The bill clarifies and extends FDA oversight of direct-to-consumer drug advertising—likely improving ad transparency and safety—but imposes near-term compliance costs on manufacturers and risks reducing some consumer-directed educational messaging.
Patients (especially those with chronic conditions) and health systems gain more consistent FDA oversight of drug advertising across TV, print, digital, and social media, which should reduce misleading promotions and improve safety and treatment decision-making.
Consumers (including patients with chronic conditions) receive a clear statutory definition of 'direct-to-consumer' drug advertising, improving transparency about which communications are regulated and enabling more predictable enforcement.
Patients with chronic conditions and other consumers could see reduced educational or awareness advertising if enforcement narrows permissible promotional content, limiting public information about treatment options.
Drug manufacturers will face increased compliance costs and operational burdens to change advertising and labeling to meet the statutory definition within 30 days, costs that may be passed on to taxpayers or consumers.
Based on analysis of 2 sections of legislative text.

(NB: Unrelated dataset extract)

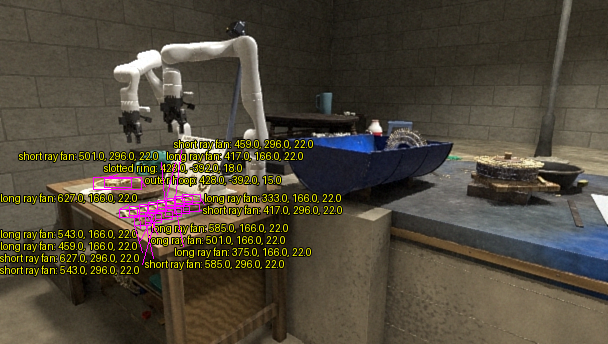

Adds a federal definition and regulatory treatment that restricts direct-to-consumer promotional advertising of prescription drugs and biologics across TV, radio, print, digital, and social media.
Introduced July 22, 2025 by Jerrold Lewis Nadler · Last progress July 22, 2025
Adds a new rule to the Federal Food, Drug, and Cosmetic Act that defines and restricts direct-to-consumer promotional communications for prescription drugs and biological products across TV, radio, print, digital platforms, and social media. The rule applies to any prescription drug or biologic approved or licensed by the federal government, regardless of when it was approved, and takes effect 30 days after the Act is enacted.